Ostrovsky, Victor and Hoy, Claire. By Way of Deception: The Making and Unmaking of a Mossad Officer. New York: St.Martin's Press, 1990. 371 pages.

Several books in NameBase tell the history of Israel's Mossad, which is responsible for "foreign intelligence collection, political action and counterterrorism, ... [and which] conducts agent operations against the Arab nations and their official representatives and installations, particularly in Western Europe and the United States." This is from a CIA analysis that was discovered by Iranian students in Tehran in 1979, and reprinted in CounterSpy. Former Mossad chief Isser Harel called the CIA document "anti- Semitic" and a "nightmare" for him, and said that it was "shockingly irresponsible" for the CIA to keep a document like this "rolling around" in the U.S. Embassy. Mossad and Shin Beth have only 1,000 staff officers, but they manage to create more than their fair share of controversy.

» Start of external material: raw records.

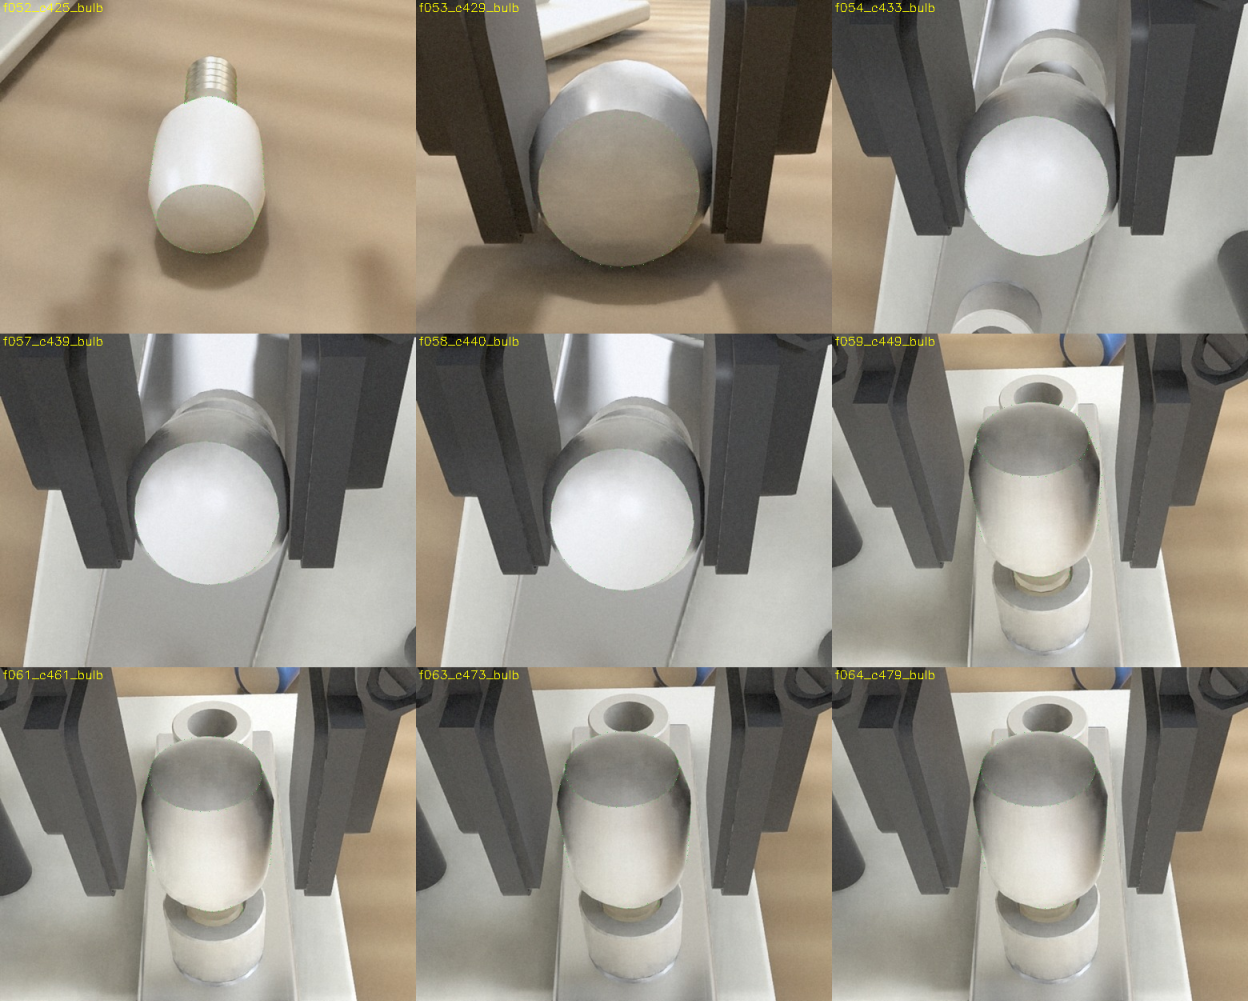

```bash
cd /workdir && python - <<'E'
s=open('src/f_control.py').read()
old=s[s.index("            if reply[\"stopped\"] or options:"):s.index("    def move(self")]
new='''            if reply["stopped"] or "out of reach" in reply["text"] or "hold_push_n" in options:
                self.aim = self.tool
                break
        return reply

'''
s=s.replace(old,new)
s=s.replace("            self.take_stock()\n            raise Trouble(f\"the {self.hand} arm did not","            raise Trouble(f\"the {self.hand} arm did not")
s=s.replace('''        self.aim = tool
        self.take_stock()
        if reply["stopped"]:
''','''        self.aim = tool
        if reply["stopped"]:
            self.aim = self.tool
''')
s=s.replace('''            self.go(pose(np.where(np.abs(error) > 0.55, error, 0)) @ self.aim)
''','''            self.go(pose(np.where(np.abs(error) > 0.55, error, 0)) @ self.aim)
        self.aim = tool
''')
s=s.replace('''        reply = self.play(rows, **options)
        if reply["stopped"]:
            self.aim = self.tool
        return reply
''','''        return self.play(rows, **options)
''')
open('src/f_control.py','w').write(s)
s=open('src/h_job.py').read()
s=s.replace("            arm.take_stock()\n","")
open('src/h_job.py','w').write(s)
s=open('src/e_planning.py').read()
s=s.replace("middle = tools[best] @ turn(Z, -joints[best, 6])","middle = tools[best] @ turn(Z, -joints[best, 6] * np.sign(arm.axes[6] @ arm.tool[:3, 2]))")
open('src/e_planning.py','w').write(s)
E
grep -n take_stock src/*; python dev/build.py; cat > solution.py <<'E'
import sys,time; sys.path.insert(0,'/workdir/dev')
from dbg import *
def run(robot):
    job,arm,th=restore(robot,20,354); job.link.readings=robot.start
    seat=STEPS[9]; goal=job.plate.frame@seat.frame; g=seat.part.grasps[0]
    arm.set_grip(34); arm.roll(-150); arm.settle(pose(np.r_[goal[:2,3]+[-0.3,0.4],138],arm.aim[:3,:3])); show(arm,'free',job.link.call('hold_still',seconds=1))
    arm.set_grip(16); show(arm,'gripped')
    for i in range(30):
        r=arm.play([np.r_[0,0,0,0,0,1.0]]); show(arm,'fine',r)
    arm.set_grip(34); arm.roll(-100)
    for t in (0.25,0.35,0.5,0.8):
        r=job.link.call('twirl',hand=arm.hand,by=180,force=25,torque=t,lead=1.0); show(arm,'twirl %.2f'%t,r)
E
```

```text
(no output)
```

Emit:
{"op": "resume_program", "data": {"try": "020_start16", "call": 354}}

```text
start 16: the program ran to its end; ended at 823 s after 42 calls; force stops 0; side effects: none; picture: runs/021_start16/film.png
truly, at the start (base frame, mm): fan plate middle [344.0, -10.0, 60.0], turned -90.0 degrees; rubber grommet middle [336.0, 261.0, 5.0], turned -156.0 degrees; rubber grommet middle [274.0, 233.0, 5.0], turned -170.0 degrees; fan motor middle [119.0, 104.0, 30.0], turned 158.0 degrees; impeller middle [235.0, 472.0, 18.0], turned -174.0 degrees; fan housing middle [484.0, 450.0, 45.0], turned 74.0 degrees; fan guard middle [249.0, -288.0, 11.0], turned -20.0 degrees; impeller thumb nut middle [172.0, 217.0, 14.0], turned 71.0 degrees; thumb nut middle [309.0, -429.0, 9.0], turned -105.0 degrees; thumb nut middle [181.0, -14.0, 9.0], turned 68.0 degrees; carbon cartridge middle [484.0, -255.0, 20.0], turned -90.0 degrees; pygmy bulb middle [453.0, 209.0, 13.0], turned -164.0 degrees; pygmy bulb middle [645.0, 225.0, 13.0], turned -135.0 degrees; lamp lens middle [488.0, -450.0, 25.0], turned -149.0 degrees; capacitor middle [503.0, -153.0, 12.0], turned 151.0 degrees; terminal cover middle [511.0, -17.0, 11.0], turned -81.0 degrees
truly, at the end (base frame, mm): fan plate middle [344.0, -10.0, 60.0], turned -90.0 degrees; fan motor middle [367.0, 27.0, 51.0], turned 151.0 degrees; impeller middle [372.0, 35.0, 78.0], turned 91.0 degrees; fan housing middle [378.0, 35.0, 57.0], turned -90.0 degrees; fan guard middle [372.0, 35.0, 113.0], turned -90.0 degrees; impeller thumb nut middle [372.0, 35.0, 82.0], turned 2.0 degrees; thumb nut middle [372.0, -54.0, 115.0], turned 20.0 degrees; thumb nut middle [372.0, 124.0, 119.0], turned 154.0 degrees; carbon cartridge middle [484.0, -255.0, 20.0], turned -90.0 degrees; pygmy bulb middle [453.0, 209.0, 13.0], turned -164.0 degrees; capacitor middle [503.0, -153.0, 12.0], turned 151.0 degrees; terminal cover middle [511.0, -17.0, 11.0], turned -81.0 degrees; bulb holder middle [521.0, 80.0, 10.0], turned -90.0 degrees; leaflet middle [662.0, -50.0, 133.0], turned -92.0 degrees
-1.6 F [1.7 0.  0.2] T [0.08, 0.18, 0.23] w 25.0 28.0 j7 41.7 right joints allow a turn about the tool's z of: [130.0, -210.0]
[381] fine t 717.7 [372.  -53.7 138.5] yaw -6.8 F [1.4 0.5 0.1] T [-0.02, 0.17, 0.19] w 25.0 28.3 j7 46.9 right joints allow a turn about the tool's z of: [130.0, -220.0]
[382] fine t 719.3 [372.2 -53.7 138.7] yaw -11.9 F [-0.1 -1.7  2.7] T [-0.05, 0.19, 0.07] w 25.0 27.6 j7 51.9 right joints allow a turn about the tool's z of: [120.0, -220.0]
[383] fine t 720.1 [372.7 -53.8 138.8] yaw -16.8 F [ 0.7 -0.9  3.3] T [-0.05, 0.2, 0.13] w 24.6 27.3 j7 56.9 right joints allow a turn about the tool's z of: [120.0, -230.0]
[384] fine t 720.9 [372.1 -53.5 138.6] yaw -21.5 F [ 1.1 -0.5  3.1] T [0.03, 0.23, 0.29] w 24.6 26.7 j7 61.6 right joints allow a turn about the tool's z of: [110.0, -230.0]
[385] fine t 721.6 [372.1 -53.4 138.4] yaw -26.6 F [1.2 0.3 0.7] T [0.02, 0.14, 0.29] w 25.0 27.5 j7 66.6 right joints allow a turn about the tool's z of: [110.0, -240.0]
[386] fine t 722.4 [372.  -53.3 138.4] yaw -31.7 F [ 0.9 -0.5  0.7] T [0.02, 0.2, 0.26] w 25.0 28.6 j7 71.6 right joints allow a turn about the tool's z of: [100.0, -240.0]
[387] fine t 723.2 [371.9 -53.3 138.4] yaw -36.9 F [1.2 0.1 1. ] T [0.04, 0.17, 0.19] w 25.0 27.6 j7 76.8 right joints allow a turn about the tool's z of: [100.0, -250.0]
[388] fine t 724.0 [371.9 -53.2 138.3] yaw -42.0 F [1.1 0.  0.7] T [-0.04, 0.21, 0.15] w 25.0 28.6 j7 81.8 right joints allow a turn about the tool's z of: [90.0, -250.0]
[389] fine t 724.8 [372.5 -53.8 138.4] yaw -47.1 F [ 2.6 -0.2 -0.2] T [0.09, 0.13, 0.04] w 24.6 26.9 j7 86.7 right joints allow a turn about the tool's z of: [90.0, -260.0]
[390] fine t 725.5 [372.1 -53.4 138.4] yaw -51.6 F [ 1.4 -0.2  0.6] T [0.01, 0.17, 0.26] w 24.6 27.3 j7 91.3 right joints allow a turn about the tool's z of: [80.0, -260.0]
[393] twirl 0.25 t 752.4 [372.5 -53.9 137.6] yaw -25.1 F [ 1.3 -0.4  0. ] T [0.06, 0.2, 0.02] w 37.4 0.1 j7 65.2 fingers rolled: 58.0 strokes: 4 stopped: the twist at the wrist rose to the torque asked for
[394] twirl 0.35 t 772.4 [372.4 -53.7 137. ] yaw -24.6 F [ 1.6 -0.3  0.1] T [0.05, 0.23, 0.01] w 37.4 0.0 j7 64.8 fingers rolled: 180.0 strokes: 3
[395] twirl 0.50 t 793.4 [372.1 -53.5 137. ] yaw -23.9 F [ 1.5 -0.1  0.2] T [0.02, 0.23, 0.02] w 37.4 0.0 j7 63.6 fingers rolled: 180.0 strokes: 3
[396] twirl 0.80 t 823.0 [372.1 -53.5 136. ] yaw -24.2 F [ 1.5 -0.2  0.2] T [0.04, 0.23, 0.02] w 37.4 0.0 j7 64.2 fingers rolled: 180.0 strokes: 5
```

Victor Ostrovsky was a Mossad case officer from 1984-1986, and was in Canada when two Mossad agents showed up to say that for his "own safety" he should try to stop publication. Israel obtained injunctions against the publisher, but in the U.S. it was lifted because 17,000 copies had already been shipped. This is the first book to offer some major dirty laundry. Among other things, it charges that Mossad had advance knowledge of the 1983 truck bombing in Lebanon that killed 241 U.S. Marines, but refused to warn the American authorities for policy reasons.